Re-thinking early humans
The reason for such a close eye on these numbers is because, if confirmed, the discovery of people in the Americas during the last glacial maximum would require a fundamental shift in scientific thinking about how people arrived in the New World. Did they sneak through inland routes before the glacial doors slammed shut during the LGM? Did they boat around icy areas of the coasts?
“More importantly, it actually requires us to think about how we do archaeology,” Davis says, “because no one is looking at 22,000-year-old deposits.”
In the past, Stafford says, scientists have sent him excavated material to radiocarbon date and requested he stop analyzing once he reached material 13,000 years old.
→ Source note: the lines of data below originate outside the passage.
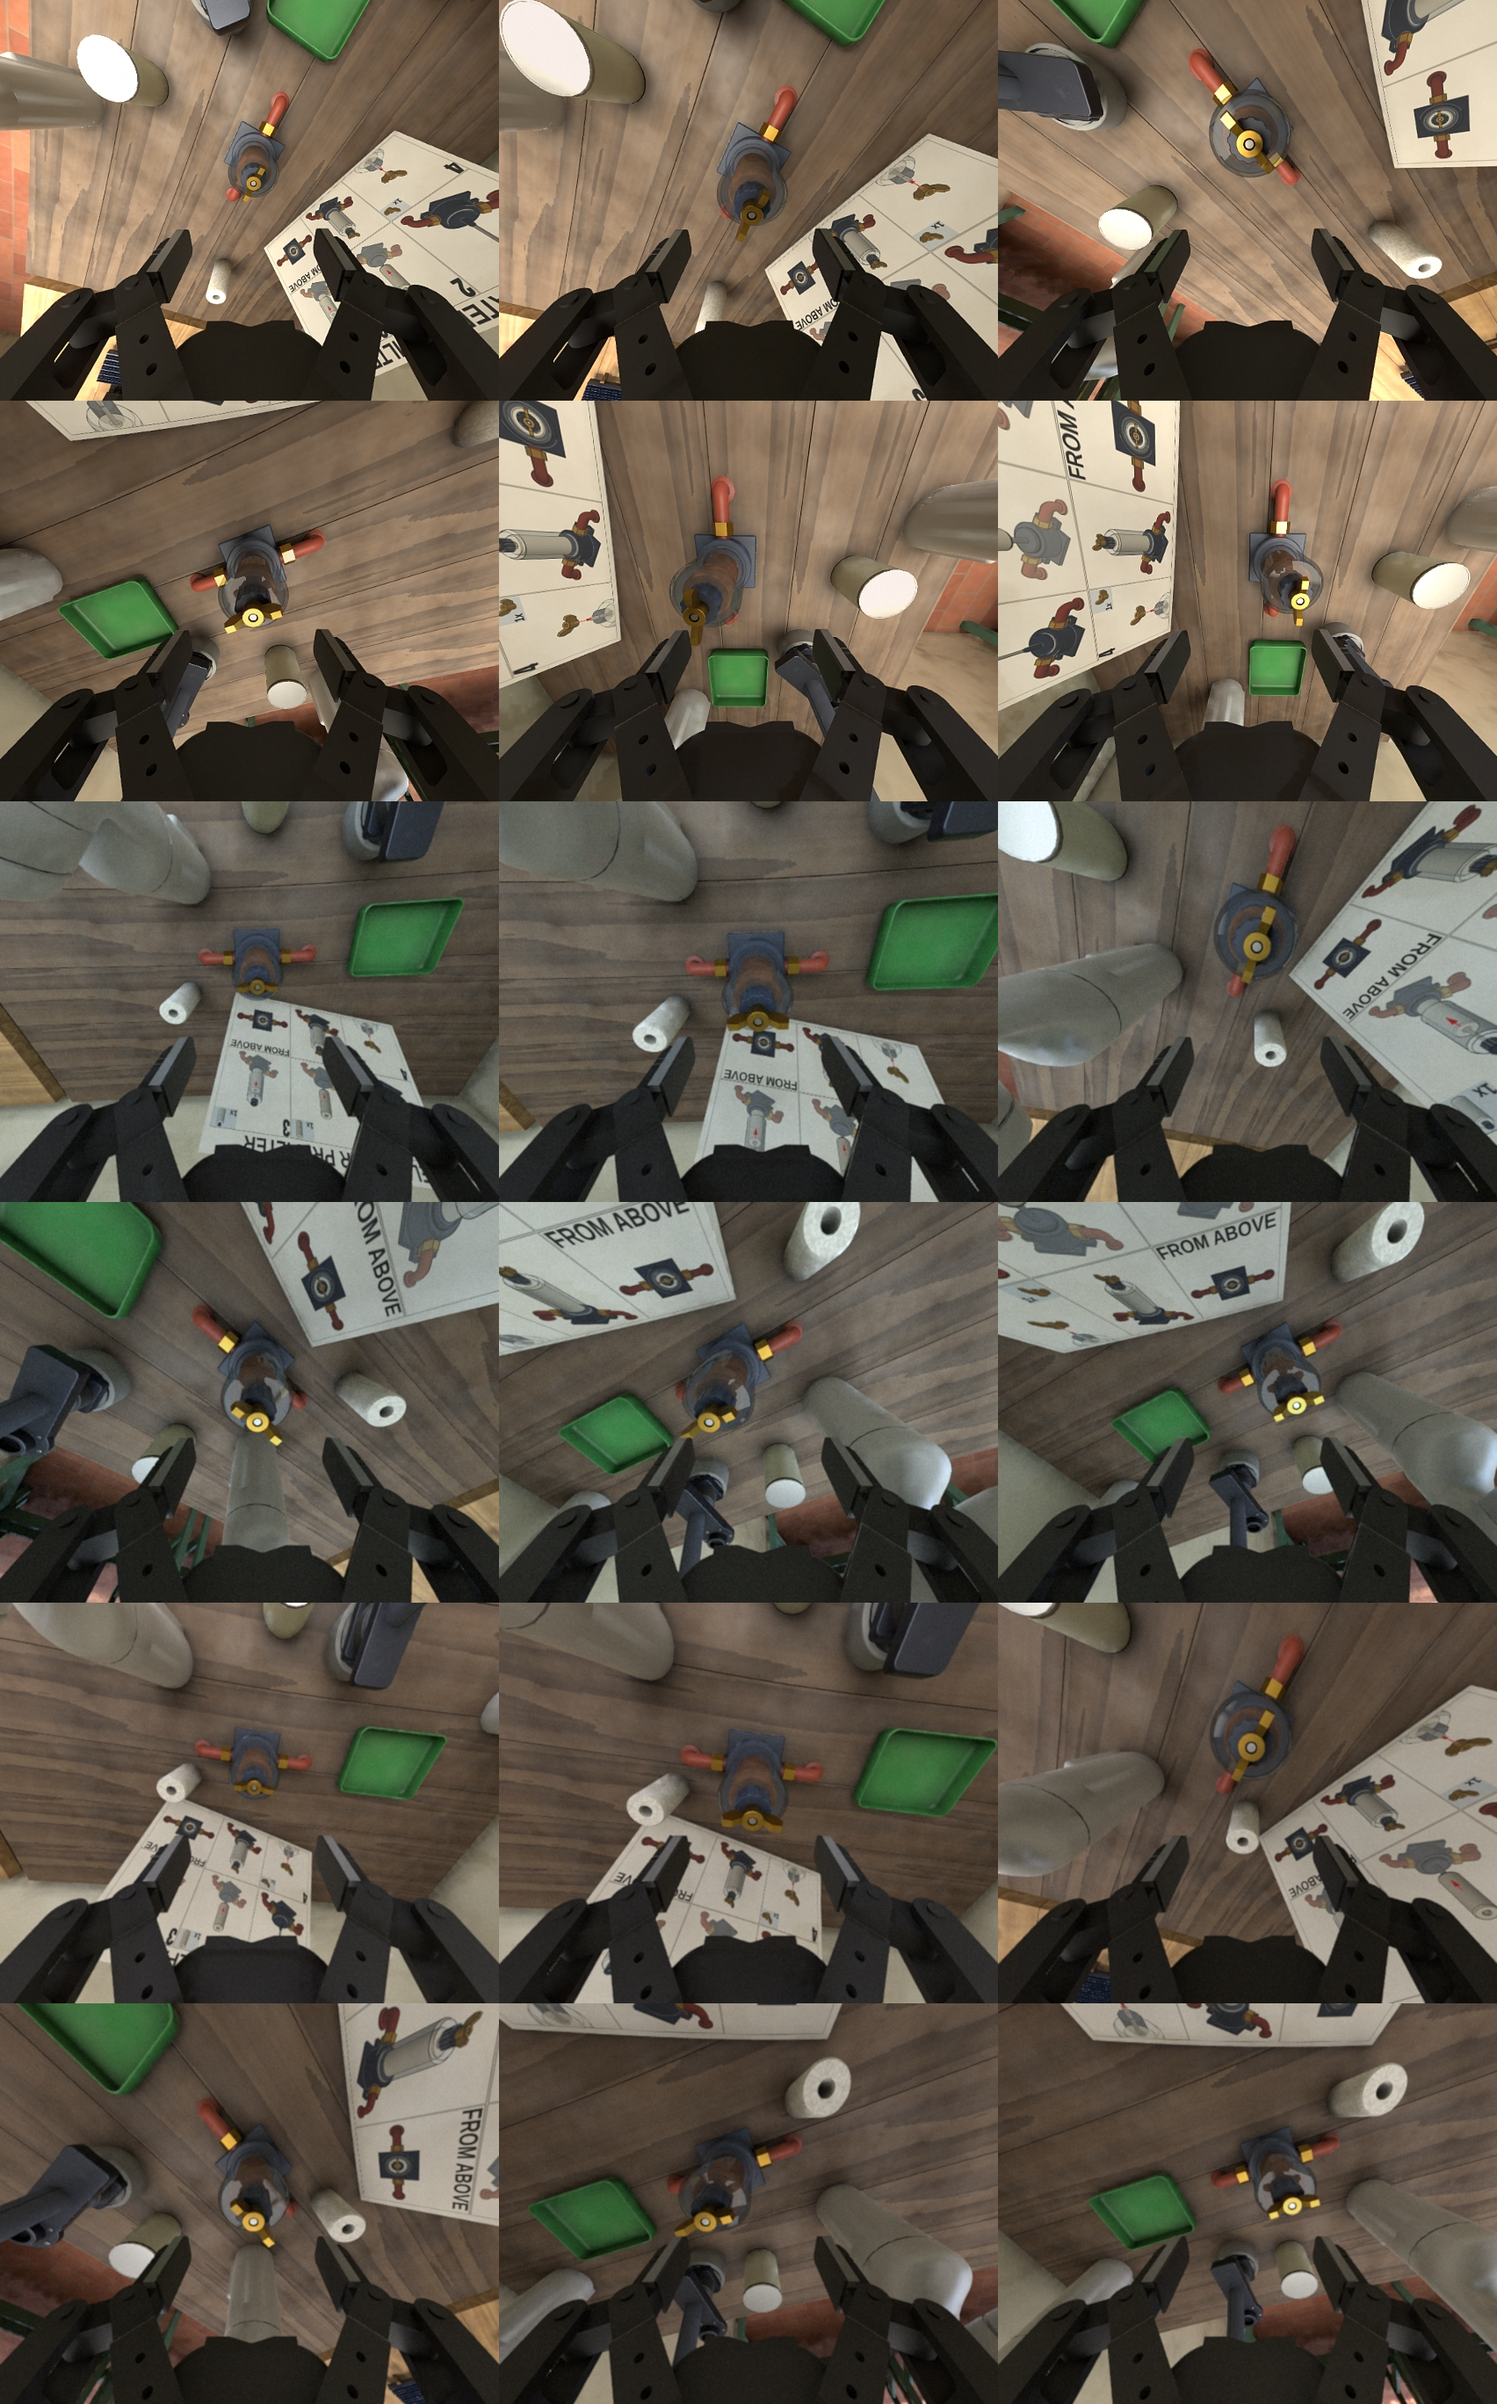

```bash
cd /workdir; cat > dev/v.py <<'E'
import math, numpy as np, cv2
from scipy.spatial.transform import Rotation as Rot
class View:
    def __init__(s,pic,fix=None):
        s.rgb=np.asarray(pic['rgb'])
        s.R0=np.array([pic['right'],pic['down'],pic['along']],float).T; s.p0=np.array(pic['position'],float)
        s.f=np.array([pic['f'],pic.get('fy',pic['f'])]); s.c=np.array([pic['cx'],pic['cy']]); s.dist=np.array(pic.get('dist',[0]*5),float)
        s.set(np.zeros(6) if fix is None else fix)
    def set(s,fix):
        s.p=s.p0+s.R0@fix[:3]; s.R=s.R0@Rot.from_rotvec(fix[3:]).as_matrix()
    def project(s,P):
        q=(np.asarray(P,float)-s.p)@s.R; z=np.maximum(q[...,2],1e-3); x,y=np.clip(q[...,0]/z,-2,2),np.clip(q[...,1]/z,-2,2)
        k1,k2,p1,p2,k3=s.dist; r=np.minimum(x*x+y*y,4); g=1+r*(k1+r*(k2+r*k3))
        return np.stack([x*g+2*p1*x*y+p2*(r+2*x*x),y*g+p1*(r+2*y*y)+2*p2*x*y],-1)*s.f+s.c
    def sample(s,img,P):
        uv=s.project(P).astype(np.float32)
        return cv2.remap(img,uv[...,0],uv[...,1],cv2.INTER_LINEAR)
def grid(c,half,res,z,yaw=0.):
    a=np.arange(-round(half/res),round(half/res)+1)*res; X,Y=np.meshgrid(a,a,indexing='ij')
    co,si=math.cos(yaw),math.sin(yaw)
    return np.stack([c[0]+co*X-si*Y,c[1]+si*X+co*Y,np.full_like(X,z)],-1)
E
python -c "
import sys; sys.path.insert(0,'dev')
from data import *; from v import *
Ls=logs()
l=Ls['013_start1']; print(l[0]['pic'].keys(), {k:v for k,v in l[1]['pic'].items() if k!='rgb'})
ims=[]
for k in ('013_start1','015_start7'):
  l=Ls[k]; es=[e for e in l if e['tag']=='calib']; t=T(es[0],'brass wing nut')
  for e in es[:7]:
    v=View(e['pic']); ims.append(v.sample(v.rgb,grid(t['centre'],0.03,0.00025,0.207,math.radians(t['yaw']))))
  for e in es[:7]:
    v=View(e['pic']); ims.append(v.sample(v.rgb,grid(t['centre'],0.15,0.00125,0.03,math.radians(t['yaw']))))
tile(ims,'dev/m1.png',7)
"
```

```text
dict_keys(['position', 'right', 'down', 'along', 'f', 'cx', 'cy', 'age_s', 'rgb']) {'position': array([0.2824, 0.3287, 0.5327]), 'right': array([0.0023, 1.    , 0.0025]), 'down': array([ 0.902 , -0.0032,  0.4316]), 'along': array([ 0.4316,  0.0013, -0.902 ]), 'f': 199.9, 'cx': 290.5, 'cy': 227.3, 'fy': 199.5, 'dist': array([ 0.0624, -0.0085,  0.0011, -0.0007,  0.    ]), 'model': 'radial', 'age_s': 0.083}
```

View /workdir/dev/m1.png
Now that cutoff is closer to 18,000 years, he says, but such hard lines may have blinded past research to even older discoveries. “If you’re not looking for anything, you’re not going to find it,” Stafford says. “So, therefore, there are very few sites.”
Ardelean hopes that the White Sands work will help inspire current scientists as well as future generations of students, to take another look at early human movements through the Americas. He’s dismayed at how the intense controversy has dissuaded many of his past students from continuing to study American prehistory.
But after decades of the field centering around a Clovis culture of only 13,000 years ago, change may finally be on the horizon. “I think we will not speak in terms of pre-Clovis possibilities,” Ardelean says. “We will speak in terms of pre-White Sands and post-White Sands.”